Thinking Metal : Showreel
Last updated : 21-Aug-24
Showreel : Phantoms (2024)
Soundtrack work has taken a bit of a back seat for the past few years so it's a genuine pleasure to announce Phantoms, which was used as the theme music for a new show about the paranormal on Radio Northumberland.
Host Keith Newman provided the brief - "Like the X-Files but not...".
I think I nailed it.
Showreel : Sirens Promo Movie (2018)
Sirens was an album by SkinMechanix that somehow became completely and utterly trapped in development Hell. I think we worked on it for around five years between 2014 and 2019, before the whole project was just abandoned as a non-runner.
I tried to kick-start the project one last time in the Autumn of 2018. Jules and I mounted a camera on an improvised gimbal, headed up to the local nature reserve, Rainton Meadows and began shooting amongst the fading foliage with the leaves tumbling around us and that gorgeous, flickering amber light hovering stage left. That was pretty magical, actually. Most of the footage was captured in less than an hour, before we were moved on by look-i-loos, who had never seen anybody shooting a movie before.

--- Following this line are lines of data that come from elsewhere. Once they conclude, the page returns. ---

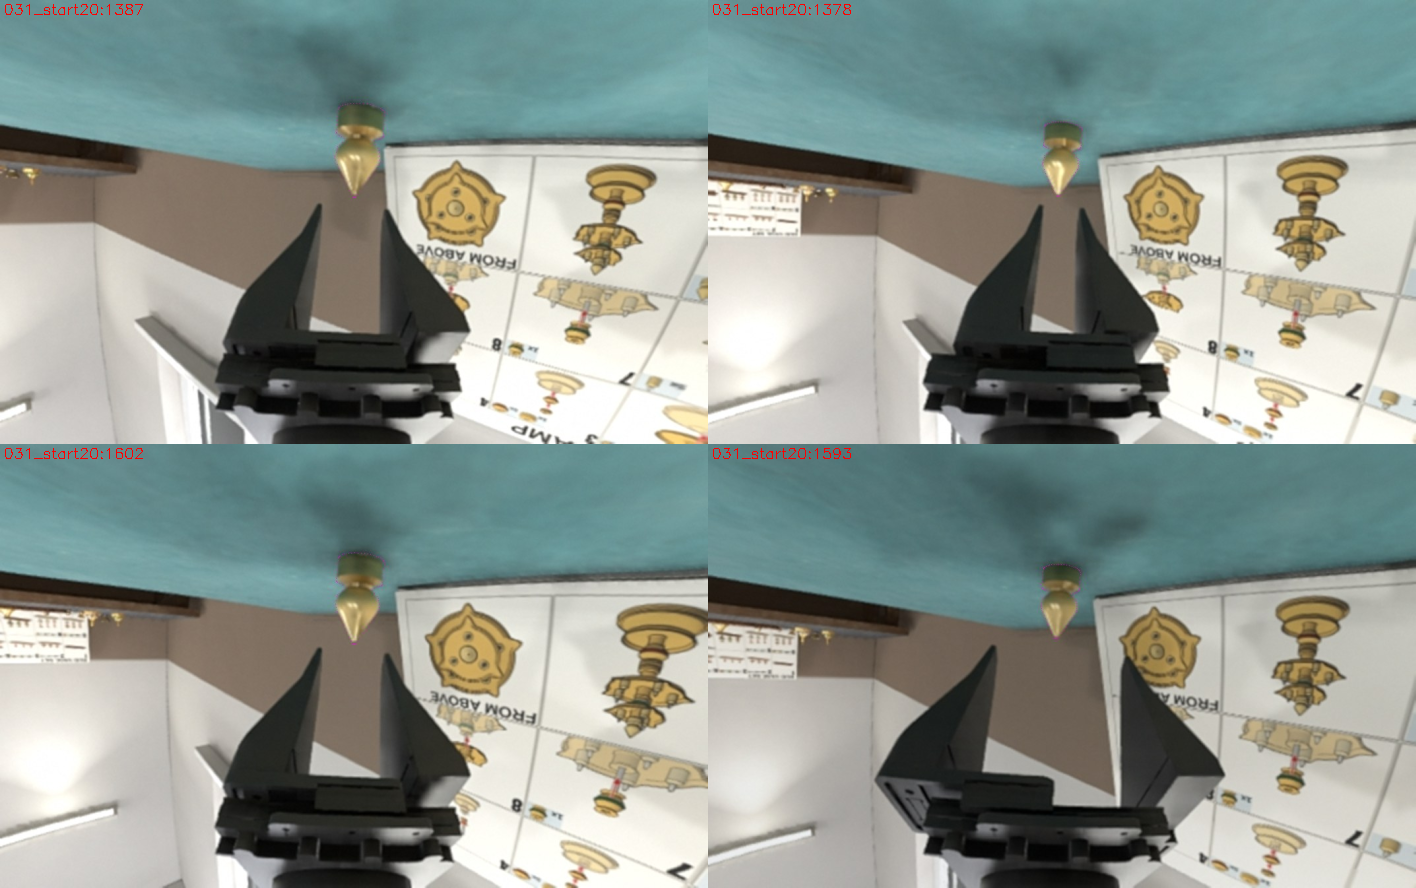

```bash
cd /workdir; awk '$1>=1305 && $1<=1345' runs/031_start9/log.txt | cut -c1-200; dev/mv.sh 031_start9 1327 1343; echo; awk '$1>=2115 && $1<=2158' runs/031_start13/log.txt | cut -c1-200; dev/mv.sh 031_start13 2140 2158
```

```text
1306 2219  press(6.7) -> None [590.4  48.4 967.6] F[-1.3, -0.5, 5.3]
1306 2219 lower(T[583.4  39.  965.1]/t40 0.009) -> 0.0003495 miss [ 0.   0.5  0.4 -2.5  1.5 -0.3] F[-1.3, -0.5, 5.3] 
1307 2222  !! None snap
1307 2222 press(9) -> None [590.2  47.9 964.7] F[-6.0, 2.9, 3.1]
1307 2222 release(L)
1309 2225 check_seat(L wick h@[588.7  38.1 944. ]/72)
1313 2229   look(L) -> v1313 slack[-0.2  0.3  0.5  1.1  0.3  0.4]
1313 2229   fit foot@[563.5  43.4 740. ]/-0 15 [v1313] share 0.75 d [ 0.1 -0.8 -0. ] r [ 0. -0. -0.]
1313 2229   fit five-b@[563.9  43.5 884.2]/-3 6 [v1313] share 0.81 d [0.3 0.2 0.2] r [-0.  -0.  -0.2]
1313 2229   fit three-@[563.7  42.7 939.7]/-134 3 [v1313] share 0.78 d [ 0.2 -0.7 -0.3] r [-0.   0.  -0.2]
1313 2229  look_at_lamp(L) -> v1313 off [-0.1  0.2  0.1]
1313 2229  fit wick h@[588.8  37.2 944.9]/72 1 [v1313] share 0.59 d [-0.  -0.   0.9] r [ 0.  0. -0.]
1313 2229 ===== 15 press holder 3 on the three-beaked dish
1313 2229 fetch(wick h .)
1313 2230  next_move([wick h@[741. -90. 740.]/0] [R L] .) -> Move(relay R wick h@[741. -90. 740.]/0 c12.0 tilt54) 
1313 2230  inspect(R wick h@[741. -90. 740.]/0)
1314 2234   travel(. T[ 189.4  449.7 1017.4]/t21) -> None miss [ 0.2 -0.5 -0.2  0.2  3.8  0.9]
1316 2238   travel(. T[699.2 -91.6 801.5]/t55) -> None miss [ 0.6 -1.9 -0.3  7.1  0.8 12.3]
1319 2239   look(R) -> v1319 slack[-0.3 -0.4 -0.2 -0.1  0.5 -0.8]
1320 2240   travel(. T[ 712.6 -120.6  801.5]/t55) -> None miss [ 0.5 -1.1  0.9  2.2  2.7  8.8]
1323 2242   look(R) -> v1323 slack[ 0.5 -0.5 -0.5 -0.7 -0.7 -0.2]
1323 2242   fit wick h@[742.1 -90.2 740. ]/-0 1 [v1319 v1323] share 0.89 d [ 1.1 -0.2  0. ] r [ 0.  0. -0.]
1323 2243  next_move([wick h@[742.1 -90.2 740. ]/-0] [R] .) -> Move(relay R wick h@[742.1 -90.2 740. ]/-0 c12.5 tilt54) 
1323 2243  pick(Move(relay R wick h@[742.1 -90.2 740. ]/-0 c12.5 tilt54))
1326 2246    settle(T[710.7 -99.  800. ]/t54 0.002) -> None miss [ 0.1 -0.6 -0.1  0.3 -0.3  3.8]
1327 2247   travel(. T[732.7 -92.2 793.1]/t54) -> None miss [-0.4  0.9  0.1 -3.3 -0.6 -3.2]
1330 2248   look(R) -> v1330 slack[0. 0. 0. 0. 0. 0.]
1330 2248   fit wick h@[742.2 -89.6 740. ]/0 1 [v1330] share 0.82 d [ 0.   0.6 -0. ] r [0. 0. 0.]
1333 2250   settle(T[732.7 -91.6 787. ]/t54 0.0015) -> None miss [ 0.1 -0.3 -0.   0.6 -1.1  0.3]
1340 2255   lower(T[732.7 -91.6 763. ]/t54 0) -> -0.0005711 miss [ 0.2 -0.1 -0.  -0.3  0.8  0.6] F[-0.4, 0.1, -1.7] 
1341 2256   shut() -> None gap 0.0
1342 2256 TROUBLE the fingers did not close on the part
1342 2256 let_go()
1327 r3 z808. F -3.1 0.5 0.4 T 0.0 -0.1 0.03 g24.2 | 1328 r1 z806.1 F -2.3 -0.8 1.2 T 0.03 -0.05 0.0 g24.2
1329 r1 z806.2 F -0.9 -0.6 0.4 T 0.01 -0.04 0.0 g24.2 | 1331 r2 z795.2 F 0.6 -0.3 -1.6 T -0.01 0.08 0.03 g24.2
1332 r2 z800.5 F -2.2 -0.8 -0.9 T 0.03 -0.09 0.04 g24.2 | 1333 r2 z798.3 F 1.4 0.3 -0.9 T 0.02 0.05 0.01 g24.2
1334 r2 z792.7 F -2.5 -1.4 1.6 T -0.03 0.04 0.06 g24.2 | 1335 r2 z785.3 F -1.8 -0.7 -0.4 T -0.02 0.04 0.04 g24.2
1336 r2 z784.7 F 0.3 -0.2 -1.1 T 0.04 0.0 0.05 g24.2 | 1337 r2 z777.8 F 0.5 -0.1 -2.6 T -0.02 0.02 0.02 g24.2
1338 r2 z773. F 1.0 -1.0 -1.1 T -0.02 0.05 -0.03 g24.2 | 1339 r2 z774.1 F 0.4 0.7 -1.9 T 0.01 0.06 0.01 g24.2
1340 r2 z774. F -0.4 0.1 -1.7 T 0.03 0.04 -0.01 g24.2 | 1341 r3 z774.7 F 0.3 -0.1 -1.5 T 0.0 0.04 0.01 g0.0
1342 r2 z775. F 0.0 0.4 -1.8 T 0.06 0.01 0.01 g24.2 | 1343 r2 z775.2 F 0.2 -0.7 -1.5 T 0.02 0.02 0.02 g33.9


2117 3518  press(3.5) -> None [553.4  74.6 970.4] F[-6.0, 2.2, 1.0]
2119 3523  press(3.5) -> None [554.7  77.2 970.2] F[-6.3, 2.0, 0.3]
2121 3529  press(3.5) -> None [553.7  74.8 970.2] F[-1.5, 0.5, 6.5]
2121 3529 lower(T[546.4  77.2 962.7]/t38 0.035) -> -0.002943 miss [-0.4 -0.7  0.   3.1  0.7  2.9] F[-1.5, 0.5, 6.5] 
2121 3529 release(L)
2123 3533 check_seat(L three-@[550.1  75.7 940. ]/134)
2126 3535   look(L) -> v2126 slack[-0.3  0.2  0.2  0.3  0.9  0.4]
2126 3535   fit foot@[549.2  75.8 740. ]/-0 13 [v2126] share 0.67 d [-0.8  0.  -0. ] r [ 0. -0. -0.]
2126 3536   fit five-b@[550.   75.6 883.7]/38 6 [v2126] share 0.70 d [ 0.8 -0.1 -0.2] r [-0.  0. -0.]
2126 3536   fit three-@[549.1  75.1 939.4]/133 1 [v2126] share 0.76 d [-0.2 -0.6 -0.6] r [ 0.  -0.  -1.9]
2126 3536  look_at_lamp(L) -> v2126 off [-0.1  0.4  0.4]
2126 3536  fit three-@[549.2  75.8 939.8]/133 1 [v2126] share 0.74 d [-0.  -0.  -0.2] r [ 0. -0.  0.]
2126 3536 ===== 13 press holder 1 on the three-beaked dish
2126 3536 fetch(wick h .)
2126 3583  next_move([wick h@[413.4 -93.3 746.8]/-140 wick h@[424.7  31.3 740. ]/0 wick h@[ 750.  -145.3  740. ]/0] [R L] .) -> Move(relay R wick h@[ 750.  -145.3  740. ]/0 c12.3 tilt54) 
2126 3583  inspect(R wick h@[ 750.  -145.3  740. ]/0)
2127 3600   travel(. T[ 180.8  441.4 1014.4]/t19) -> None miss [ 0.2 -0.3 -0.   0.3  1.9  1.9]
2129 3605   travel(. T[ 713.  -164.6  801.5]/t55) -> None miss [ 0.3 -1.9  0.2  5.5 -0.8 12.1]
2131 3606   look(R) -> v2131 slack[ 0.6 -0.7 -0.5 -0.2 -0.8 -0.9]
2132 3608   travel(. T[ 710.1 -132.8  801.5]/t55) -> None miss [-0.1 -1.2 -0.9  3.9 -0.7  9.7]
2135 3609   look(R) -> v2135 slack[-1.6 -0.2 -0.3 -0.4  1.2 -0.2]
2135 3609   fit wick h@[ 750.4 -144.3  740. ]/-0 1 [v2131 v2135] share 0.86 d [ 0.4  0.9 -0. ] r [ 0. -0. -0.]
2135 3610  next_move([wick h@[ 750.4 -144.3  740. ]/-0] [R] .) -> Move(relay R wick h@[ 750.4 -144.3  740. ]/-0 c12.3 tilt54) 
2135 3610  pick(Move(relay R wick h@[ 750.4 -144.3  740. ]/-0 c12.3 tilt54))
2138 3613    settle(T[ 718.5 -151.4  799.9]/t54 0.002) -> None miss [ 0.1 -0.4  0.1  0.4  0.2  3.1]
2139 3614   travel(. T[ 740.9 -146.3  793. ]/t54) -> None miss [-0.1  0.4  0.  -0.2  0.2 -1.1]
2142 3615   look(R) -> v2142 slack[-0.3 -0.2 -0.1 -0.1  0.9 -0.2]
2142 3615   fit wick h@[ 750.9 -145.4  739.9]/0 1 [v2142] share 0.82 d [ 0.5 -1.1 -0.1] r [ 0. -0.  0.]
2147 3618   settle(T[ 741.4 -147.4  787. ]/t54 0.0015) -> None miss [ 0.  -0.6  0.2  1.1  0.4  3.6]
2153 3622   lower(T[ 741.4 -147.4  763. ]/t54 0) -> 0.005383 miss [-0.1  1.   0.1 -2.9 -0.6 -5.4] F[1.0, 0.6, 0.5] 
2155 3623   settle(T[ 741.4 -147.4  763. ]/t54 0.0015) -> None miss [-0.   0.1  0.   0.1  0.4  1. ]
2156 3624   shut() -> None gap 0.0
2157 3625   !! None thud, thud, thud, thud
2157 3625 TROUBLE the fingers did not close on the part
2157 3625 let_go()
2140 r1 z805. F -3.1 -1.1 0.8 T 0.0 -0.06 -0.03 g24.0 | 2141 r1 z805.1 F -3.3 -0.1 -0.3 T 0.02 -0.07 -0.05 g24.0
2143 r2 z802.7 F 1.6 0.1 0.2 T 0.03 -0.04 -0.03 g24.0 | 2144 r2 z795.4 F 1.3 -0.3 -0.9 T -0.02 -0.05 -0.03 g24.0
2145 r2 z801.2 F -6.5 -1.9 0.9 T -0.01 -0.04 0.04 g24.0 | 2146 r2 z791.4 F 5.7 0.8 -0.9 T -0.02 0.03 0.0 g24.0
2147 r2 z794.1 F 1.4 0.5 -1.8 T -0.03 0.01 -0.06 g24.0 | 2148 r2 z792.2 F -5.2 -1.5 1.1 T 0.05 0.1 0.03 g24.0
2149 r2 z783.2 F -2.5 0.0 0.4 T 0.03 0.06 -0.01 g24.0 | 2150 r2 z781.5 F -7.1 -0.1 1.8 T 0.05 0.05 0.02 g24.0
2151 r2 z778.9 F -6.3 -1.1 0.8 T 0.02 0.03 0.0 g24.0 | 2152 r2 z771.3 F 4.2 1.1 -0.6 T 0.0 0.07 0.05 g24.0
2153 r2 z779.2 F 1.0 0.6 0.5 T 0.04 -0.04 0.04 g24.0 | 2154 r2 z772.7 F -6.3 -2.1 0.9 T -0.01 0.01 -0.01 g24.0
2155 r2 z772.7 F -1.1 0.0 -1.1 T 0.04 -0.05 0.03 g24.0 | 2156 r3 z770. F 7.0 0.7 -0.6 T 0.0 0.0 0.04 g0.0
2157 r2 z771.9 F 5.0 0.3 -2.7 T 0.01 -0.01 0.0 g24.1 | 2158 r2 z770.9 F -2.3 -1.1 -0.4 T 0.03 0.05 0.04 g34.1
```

Later, I added the Chess Board sweeps and the Moon transitions because they gave the movie an enigmatic theme. I shot the whole scene at 60 fps so that, back at home, I could add some neat Under-cranking to give the movie an other-worldly feel. The icing on the cake was the fake bokeh elements which, once over-laid, took the movie to the next level. With the moody piano / synth backing, I thought the end result looked really good although, upon reflection, I think Jules' improvised costume would have looked better without the mask. A basic face-covering would have looked less contrived.
Why did Sirens die? Simple, really. Too many competing projects, all screaming for attention, all demanding their time in the Sun. Sirens just couldn't compete with that level of interference.
Showreel : Quietly Yours (2016)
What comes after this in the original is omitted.